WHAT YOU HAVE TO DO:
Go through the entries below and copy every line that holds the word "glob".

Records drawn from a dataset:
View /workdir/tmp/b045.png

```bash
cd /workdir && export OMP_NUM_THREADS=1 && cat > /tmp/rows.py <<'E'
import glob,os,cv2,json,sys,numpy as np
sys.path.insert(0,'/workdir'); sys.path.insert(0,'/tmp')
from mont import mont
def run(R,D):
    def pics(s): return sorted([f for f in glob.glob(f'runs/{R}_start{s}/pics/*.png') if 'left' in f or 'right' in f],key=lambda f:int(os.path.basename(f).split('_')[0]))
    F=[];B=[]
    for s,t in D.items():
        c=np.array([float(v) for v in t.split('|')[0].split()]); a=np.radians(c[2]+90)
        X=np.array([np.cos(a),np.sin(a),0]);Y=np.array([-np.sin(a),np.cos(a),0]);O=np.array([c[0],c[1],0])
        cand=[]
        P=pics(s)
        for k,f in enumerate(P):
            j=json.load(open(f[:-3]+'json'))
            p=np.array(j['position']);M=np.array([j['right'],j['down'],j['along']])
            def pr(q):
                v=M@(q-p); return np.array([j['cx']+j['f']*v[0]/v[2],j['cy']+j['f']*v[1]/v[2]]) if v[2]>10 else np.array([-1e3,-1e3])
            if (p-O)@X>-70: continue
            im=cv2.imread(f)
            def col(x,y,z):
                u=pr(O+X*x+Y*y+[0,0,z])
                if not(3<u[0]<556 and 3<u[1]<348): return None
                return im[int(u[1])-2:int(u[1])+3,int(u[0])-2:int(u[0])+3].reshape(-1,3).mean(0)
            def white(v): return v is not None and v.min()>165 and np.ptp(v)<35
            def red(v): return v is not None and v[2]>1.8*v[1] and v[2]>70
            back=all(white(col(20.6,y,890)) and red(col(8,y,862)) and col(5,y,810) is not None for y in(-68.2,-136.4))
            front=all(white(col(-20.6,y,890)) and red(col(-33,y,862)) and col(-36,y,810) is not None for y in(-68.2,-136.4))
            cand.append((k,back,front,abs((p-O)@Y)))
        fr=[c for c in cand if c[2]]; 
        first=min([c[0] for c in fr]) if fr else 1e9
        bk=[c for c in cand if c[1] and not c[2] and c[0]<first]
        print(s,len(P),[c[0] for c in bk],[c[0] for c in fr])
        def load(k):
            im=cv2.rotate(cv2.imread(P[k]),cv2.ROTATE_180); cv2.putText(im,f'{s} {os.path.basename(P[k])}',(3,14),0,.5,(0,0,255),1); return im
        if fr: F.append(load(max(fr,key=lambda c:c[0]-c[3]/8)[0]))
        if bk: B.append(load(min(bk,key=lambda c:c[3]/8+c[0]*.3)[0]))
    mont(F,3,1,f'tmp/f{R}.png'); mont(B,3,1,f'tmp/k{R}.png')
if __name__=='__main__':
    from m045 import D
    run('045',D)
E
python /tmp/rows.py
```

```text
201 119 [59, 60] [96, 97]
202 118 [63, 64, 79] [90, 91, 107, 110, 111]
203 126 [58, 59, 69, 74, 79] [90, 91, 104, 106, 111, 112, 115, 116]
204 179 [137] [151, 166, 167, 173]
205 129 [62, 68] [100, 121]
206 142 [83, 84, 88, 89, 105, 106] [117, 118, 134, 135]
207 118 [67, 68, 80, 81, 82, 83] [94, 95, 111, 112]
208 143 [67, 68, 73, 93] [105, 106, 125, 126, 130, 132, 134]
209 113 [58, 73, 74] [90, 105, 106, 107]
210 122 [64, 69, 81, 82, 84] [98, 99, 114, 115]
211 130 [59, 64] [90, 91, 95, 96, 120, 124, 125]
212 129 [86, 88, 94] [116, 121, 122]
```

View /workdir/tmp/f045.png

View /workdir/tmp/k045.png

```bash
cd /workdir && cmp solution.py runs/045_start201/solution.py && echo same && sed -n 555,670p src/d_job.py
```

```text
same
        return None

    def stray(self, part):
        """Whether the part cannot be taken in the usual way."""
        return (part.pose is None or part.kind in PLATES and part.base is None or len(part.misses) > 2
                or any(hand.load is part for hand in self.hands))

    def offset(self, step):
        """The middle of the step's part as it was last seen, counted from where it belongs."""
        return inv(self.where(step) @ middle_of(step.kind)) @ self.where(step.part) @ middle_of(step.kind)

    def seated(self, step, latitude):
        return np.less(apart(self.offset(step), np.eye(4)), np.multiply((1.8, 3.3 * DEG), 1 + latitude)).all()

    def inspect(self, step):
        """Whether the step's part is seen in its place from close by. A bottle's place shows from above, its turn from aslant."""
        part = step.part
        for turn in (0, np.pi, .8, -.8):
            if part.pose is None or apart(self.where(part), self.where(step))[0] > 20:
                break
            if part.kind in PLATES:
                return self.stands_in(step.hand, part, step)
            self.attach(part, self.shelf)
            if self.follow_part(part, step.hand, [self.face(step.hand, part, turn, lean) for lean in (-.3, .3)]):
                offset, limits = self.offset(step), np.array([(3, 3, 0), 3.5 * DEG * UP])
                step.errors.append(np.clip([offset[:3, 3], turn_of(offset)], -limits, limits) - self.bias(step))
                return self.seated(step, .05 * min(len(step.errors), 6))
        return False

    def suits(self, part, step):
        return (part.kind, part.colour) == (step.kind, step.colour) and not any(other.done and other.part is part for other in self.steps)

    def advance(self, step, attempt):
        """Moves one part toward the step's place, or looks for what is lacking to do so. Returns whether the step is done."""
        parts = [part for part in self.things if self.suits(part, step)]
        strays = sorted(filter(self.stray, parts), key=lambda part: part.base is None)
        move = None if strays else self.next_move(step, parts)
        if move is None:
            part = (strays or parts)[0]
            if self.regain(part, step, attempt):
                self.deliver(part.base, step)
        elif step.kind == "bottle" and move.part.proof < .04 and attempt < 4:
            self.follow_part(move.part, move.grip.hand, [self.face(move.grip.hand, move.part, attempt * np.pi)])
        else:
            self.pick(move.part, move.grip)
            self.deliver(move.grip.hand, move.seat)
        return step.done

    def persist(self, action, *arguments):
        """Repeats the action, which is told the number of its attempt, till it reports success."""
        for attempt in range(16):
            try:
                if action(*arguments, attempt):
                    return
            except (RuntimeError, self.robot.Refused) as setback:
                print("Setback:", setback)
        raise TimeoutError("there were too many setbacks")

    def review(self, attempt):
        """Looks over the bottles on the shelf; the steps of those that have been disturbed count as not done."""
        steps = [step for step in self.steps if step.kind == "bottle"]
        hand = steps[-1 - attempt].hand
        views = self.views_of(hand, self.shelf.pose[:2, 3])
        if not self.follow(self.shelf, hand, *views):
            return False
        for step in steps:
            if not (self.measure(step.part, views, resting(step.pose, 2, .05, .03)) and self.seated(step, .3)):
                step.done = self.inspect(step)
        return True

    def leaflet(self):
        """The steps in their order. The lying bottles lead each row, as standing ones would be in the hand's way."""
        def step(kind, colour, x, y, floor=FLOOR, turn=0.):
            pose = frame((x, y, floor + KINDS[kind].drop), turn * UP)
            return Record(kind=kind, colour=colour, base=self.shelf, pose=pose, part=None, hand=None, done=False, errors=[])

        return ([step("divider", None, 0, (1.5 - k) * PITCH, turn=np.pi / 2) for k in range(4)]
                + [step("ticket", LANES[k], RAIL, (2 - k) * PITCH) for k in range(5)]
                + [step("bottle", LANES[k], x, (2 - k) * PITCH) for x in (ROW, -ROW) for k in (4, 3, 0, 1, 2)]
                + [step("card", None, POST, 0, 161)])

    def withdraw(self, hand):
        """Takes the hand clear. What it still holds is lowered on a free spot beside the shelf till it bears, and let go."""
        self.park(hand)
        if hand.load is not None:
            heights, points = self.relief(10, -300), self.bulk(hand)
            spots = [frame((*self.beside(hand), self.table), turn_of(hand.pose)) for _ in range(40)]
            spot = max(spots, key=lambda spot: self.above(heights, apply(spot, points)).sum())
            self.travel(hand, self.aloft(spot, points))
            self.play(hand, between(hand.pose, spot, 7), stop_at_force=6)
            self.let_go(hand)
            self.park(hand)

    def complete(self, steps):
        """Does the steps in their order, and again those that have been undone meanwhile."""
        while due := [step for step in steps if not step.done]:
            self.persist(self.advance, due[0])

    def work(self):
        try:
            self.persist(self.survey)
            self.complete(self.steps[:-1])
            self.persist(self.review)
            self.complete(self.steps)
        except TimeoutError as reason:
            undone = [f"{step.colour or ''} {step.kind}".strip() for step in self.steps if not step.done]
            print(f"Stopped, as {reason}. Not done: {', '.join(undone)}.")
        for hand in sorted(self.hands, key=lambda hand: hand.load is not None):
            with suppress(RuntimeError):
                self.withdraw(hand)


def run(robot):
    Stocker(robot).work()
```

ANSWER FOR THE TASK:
import glob,os,cv2,json,sys,numpy as np
    def pics(s): return sorted([f for f in glob.glob(f'runs/{R}_start{s}/pics/*.png') if 'left' in f or 'right' in f],key=lambda f:int(os.path.basename(f).split('_')[0]))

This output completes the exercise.